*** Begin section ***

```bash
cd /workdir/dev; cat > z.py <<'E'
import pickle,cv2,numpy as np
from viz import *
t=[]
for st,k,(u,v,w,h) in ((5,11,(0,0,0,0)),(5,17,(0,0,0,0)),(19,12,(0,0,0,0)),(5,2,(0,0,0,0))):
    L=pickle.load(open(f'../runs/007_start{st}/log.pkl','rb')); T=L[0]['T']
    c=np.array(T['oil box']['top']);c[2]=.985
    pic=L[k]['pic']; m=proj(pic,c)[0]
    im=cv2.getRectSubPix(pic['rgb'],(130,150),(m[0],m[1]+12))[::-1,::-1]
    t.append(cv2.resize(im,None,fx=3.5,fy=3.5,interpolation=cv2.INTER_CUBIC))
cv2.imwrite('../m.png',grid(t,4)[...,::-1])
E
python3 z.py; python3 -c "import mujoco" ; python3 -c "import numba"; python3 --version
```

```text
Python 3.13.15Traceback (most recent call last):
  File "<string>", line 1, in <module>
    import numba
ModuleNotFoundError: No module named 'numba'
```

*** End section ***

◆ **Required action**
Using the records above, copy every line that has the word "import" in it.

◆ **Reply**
import pickle,cv2,numpy as np
from viz import *
python3 z.py; python3 -c "import mujoco" ; python3 -c "import numba"; python3 --version
    import numba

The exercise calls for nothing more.